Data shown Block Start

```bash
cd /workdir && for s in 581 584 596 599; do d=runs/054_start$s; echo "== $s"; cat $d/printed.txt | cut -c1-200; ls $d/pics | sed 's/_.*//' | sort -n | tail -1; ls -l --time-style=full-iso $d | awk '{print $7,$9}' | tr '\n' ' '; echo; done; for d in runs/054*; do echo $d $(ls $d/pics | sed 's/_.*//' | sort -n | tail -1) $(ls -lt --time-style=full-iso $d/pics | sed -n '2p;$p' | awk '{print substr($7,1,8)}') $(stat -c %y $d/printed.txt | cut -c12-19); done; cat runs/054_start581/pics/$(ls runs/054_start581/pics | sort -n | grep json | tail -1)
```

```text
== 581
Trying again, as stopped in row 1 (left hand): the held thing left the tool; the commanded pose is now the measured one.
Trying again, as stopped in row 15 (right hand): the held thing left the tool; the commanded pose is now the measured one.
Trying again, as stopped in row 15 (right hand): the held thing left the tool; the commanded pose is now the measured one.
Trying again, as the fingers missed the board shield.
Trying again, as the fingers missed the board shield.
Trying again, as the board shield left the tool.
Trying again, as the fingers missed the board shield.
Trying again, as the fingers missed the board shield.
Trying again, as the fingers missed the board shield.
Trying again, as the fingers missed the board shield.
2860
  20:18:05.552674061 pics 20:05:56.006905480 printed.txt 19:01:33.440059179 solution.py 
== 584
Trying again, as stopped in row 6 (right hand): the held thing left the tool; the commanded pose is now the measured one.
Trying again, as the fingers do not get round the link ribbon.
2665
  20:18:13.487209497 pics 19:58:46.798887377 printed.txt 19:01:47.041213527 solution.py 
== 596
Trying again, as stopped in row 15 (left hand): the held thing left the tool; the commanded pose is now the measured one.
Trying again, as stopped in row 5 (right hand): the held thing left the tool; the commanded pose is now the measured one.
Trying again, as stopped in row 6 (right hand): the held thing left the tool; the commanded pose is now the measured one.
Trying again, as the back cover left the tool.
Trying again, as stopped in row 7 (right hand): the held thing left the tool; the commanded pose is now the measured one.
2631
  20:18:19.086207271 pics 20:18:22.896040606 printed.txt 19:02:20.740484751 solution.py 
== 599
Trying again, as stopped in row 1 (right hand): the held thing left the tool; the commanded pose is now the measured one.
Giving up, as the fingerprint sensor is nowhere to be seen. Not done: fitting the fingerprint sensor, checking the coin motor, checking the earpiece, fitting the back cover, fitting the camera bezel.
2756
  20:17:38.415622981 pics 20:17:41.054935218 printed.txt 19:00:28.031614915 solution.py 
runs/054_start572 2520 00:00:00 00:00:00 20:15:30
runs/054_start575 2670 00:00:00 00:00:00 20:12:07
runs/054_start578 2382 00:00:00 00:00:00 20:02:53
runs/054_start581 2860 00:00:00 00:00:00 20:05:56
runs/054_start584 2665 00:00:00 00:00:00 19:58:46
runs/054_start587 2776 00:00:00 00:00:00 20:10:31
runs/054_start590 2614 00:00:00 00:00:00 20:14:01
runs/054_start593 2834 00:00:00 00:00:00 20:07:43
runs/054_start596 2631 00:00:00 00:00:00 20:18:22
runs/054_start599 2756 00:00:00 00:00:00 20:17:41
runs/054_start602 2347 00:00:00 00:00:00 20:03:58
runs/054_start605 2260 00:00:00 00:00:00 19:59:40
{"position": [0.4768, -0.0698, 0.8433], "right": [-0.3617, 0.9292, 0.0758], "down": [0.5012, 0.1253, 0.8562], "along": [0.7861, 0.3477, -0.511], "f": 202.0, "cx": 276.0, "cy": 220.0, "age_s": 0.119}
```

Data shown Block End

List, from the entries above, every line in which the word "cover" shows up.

Trying again, as the back cover left the tool.
Giving up, as the fingerprint sensor is nowhere to be seen. Not done: fitting the fingerprint sensor, checking the coin motor, checking the earpiece, fitting the back cover, fitting the camera bezel.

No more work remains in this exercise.